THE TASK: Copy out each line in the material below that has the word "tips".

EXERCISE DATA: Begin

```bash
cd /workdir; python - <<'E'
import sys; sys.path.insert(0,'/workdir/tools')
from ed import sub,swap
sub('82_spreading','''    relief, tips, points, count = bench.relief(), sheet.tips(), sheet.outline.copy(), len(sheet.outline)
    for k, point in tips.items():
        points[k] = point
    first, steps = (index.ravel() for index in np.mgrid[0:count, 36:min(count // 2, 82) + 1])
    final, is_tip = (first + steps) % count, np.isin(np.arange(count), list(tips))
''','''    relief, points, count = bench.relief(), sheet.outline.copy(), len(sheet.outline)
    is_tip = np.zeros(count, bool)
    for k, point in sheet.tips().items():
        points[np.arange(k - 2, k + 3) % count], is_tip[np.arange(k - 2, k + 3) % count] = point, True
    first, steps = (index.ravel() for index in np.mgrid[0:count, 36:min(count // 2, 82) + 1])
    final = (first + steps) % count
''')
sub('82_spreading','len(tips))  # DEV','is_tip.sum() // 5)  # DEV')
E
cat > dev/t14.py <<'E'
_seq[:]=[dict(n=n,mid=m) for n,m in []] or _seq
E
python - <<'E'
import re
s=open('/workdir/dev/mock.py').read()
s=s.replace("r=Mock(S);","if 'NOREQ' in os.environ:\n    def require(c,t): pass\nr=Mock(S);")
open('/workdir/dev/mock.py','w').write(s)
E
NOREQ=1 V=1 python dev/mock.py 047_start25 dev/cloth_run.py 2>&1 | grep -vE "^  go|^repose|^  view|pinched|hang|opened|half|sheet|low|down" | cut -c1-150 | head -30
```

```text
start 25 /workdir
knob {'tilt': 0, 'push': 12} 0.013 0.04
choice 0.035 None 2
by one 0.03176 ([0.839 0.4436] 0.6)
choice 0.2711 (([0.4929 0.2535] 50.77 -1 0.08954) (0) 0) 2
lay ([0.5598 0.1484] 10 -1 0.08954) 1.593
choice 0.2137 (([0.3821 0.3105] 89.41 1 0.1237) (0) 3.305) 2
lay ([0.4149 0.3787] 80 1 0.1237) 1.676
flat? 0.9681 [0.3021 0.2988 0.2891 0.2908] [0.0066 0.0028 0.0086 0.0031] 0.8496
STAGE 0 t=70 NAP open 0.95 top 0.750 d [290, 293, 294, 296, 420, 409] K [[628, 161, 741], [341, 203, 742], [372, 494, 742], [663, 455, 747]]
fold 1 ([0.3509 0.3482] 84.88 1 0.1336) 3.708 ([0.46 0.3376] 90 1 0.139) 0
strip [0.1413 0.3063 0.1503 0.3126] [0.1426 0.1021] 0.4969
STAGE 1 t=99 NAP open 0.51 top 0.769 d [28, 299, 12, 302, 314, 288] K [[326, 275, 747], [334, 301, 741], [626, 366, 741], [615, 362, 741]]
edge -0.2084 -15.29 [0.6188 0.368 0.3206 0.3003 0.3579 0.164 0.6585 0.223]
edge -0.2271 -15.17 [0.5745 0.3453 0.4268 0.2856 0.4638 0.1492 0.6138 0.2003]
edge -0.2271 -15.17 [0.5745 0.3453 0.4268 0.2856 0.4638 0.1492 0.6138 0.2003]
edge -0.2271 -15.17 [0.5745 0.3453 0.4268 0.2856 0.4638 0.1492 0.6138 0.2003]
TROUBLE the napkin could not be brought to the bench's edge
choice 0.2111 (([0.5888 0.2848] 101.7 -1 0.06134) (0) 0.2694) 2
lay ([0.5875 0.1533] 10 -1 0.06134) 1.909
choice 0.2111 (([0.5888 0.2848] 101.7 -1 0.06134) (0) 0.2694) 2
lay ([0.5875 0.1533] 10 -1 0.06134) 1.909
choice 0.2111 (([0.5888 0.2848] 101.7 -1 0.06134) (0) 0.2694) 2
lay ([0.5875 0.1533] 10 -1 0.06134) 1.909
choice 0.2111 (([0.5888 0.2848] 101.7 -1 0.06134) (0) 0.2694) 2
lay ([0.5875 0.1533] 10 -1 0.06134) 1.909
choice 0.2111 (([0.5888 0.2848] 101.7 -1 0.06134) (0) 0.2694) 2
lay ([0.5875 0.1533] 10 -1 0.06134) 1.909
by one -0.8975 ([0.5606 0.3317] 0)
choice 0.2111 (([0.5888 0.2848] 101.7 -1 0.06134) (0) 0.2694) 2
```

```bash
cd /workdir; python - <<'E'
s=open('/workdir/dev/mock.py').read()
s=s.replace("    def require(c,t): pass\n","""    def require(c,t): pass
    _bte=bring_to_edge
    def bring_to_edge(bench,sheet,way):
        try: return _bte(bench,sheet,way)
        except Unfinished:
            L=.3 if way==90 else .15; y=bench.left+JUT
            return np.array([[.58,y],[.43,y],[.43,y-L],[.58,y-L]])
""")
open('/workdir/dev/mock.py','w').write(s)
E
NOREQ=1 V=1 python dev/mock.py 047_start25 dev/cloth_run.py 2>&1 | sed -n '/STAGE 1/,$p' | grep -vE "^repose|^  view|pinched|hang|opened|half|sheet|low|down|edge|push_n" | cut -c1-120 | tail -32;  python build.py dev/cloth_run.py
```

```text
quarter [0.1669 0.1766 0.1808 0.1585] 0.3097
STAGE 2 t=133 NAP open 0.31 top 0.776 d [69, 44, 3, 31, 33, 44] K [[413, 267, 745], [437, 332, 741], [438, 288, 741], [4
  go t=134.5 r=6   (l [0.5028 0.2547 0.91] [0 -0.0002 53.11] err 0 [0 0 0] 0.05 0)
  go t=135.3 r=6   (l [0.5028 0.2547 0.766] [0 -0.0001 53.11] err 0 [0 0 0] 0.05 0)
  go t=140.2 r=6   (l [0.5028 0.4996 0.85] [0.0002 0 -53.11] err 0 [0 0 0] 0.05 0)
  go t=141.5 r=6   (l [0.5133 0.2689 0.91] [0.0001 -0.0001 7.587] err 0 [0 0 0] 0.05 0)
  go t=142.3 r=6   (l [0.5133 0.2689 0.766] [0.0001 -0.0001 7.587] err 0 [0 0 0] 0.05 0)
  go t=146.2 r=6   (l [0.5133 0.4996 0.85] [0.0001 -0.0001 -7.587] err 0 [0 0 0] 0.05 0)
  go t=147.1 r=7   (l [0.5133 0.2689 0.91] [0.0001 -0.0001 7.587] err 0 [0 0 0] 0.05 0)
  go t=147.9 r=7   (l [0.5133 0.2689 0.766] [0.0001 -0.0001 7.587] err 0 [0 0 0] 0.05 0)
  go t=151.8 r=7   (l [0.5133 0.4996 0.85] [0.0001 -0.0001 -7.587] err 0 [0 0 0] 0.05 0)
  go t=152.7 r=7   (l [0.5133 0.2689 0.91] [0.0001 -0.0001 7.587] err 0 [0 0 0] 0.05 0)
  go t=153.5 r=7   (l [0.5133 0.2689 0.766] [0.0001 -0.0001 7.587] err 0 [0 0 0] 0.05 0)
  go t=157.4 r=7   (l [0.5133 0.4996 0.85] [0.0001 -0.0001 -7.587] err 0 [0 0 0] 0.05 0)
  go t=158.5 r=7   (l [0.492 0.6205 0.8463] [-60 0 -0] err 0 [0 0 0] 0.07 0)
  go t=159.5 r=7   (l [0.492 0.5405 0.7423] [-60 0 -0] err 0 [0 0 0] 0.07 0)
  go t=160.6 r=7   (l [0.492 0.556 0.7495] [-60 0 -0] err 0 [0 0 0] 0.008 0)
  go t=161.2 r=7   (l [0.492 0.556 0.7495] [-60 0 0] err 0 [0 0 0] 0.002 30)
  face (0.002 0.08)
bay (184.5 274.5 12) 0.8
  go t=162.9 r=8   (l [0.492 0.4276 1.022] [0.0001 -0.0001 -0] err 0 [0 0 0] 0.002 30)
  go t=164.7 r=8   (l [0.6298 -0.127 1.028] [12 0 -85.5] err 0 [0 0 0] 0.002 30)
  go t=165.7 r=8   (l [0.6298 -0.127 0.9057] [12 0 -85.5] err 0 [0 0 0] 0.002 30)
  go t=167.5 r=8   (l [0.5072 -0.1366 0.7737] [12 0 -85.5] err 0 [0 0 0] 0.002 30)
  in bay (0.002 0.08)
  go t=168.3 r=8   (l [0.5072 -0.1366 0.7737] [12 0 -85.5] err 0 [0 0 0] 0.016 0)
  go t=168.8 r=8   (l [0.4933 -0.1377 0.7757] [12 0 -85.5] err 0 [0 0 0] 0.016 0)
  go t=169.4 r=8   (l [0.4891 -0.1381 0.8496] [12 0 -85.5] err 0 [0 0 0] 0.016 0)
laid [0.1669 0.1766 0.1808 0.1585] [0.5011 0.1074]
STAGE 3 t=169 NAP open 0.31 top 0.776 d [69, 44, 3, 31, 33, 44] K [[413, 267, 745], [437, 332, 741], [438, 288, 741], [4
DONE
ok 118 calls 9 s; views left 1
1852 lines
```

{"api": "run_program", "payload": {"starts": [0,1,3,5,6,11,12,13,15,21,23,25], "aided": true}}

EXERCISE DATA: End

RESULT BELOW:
sub('82_spreading','''    relief, tips, points, count = bench.relief(), sheet.tips(), sheet.outline.copy(), len(sheet.outline)
    for k, point in tips.items():
    final, is_tip = (first + steps) % count, np.isin(np.arange(count), list(tips))
    for k, point in sheet.tips().items():
sub('82_spreading','len(tips))  # DEV','is_tip.sum() // 5)  # DEV')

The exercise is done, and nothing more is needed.